Adrien Guérard de La Quesnerie (1776-1849)

Adrien Jacques Nicolas Guérard de la Quesnerie was born on October 28, 1776 in Rouen. He was the son of Aimable Guillaume Guérard de la Quesnerie, a jurist, an attorney general at the Court of Auditors and member of the council of the five hundred. He married on June 5, 1806 in Rouen with Antoinette Laudasse de Francamp. At that time he was already cultivating his land of Carqueleu  which is located around Carqueleu Hall. Adrien became a justice of peace for the canton of Clères while remaining a farmer.

He introduced new potato crops (late varieties from Ireland, long early baby potatoes from England. ..), wheat (Pictet wheat, Talavera wheat ...) but also querlemon oak and other plants.
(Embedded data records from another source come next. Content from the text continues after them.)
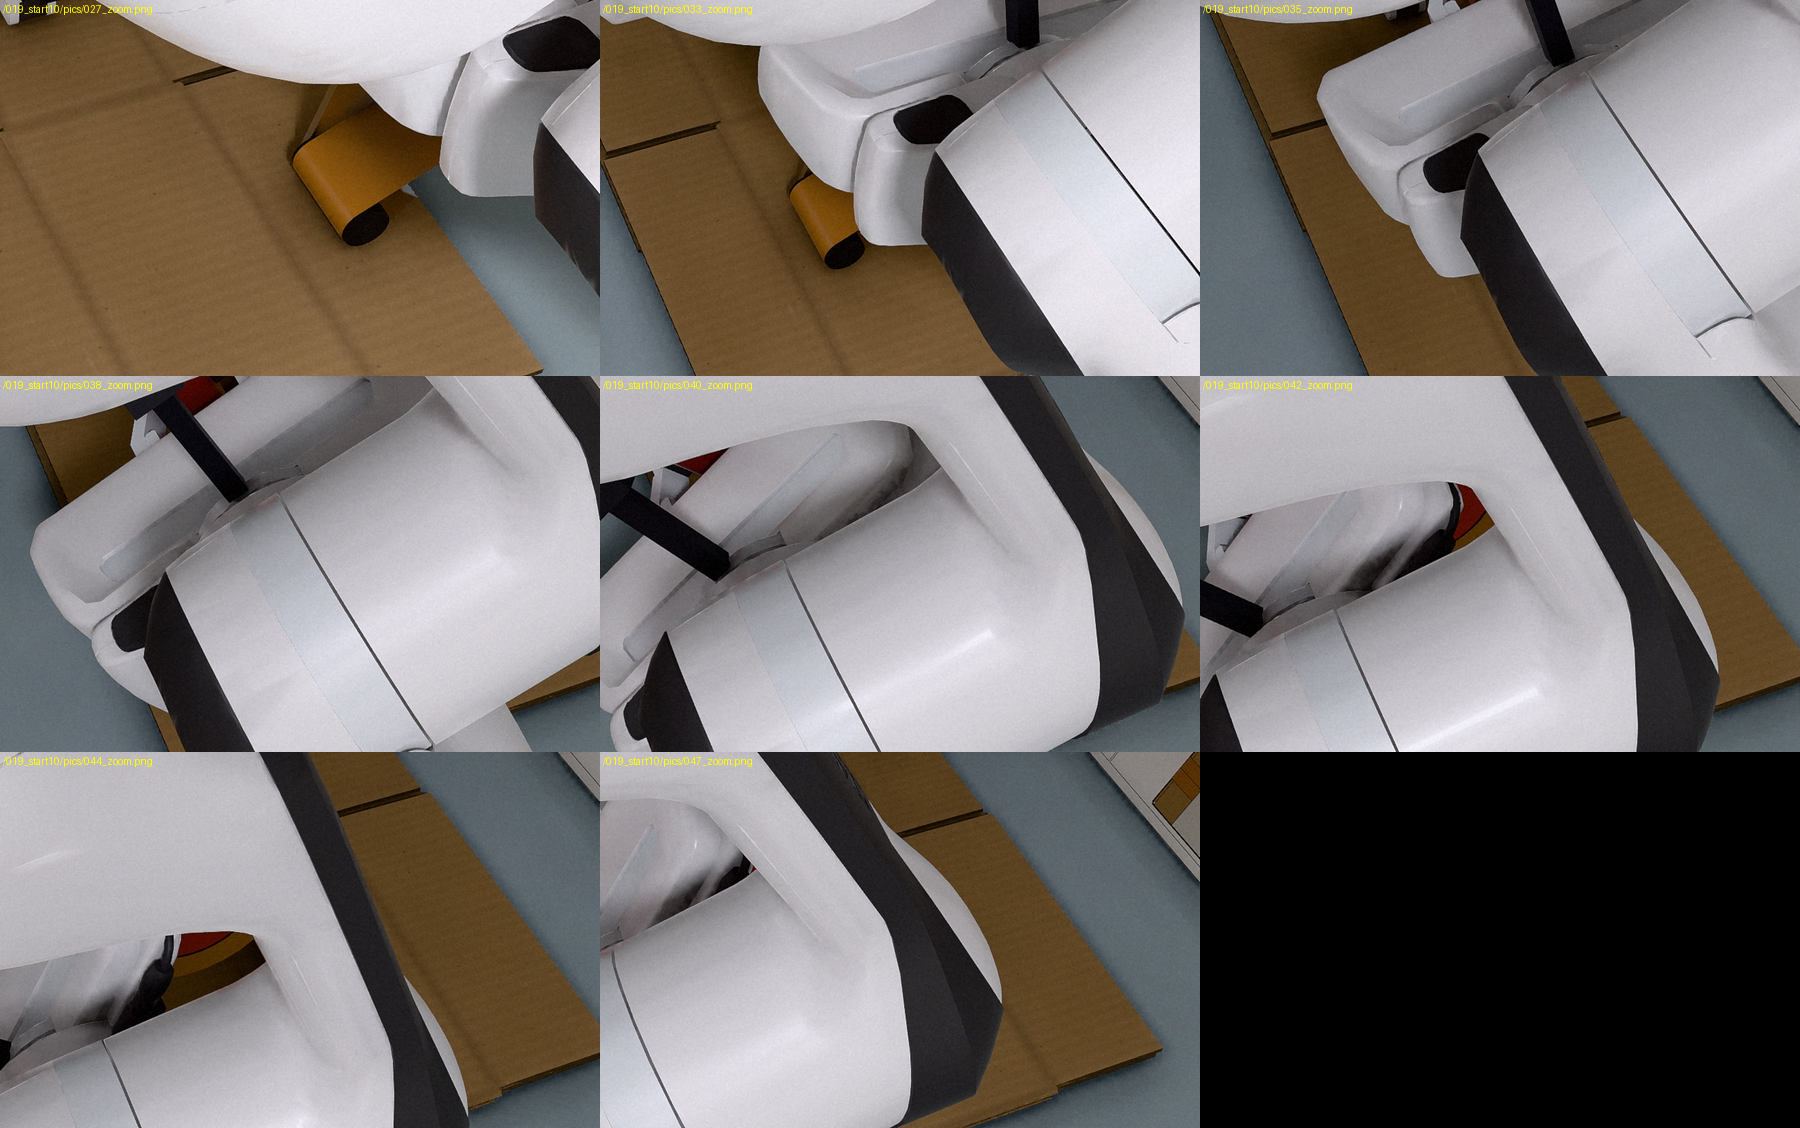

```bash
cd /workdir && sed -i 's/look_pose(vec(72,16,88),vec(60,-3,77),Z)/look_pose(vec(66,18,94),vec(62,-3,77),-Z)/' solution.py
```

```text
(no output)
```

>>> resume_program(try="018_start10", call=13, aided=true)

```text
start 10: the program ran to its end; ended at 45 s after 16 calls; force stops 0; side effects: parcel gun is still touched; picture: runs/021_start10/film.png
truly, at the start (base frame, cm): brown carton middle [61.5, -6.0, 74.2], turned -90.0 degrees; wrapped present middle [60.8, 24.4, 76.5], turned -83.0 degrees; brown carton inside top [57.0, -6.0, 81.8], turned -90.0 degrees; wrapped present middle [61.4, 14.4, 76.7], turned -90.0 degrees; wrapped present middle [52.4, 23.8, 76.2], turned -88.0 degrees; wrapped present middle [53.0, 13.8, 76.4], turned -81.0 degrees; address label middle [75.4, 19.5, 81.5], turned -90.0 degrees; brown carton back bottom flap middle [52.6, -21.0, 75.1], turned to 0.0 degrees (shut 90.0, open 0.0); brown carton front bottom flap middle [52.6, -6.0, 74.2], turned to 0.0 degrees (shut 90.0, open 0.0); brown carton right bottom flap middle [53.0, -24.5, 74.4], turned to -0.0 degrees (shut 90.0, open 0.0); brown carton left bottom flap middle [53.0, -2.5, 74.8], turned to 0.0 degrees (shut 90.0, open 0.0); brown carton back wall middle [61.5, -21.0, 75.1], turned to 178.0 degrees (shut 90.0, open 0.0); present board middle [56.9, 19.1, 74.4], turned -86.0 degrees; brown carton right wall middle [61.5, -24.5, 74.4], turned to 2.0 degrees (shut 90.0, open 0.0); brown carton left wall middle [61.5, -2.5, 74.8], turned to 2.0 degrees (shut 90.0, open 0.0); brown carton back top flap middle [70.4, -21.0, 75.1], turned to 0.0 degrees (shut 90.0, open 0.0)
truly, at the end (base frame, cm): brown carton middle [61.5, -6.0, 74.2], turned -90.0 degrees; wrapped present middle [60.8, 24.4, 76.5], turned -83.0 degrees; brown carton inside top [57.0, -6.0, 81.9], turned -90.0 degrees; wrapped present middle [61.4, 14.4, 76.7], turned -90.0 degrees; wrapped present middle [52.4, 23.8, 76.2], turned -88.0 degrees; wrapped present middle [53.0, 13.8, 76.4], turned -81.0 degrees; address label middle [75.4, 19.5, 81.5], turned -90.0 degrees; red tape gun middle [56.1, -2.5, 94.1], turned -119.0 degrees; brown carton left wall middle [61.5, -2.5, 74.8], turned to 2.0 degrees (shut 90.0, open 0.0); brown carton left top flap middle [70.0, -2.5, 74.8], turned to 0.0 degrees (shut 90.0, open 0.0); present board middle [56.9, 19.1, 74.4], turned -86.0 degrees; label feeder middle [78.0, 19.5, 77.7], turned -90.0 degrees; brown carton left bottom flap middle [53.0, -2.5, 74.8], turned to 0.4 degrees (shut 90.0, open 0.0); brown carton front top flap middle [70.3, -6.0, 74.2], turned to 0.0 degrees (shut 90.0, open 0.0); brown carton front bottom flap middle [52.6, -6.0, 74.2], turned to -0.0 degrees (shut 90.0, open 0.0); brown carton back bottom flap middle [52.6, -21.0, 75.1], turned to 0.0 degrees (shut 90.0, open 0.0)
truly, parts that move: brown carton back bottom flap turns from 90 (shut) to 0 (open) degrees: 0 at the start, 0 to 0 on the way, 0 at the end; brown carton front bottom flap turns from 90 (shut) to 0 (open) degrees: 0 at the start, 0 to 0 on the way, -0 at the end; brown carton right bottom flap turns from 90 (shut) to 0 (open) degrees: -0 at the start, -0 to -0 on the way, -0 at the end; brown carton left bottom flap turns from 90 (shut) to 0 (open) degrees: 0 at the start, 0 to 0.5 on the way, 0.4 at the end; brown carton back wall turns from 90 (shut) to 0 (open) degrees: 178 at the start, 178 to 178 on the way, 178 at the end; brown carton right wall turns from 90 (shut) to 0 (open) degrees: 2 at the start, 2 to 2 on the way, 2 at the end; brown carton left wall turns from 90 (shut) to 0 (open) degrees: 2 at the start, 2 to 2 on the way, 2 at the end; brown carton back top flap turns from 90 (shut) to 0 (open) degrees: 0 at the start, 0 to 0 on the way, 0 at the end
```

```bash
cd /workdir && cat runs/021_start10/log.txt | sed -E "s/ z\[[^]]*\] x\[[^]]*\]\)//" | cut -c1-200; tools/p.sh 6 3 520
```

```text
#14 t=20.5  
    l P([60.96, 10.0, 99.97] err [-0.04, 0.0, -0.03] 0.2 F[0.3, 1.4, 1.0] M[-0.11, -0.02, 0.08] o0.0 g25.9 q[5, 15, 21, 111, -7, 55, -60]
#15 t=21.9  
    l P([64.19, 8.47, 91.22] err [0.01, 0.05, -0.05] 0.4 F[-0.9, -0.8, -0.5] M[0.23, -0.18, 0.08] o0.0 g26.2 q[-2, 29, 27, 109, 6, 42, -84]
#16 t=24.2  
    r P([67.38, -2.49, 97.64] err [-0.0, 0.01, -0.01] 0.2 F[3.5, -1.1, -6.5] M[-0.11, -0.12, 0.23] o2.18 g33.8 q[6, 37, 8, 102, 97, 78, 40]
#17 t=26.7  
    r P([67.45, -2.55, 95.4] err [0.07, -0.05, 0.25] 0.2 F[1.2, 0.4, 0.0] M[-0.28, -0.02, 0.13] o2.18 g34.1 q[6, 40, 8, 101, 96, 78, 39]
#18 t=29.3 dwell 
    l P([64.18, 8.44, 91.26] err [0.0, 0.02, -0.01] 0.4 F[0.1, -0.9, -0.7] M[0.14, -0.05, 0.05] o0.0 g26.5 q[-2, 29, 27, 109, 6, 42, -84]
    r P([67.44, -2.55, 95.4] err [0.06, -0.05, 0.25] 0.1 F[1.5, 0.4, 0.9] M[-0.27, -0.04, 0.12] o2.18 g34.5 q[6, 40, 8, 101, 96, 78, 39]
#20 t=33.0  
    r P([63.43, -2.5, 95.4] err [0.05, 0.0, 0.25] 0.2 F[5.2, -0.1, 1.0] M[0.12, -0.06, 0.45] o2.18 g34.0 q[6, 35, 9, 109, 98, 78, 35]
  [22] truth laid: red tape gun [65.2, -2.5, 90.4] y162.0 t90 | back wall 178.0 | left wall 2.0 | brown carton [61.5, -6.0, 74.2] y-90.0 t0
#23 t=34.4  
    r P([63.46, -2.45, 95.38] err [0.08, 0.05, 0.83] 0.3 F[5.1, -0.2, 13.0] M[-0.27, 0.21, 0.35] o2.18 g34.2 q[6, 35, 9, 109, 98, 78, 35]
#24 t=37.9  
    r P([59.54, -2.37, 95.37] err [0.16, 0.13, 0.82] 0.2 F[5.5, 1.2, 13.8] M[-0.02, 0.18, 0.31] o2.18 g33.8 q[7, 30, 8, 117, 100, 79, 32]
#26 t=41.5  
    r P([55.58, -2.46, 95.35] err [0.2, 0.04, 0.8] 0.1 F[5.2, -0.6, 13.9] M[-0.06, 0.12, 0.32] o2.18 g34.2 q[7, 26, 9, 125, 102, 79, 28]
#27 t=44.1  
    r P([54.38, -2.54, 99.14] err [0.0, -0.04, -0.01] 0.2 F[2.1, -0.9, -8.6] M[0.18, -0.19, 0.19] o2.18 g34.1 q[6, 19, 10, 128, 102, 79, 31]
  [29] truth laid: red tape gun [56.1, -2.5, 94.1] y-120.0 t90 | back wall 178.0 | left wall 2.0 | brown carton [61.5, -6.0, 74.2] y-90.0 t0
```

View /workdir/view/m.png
He was one of the first to advocate the cultivation of beets and carrots in line and adopted the three-year crop rotation on his farm.

His studies in agriculture made him a brilliant agronomist.

He contributed to the re-establishment of the Société Centrale d'Agriculture de Seine Inférieure in 1819.

 In 1822, he published an agricultural directory of the department of Seine Inférieure which had an influence on the development of agriculture at that time.

He became a member of the Rouen Academy of Sciences, Belles Lettres and Art in 1824.

As the new royal roads of the late 18th century, the arrival of the railway and the construction of departmental roads brought consumers closer to farmers and raised the level of demand of the former and installed more competition between the latter, Guérard de la Quesnerie founded in 1835 the agricultural comice of Cailly.

This meeting of farmers, seeking to improve their practices, rewarded the best in the most varied areas of the farm. Almost annual, it allowed the transmission and dissemination of new agricultural practices in a sector that had hardly changed for centuries.

He was its president for several years.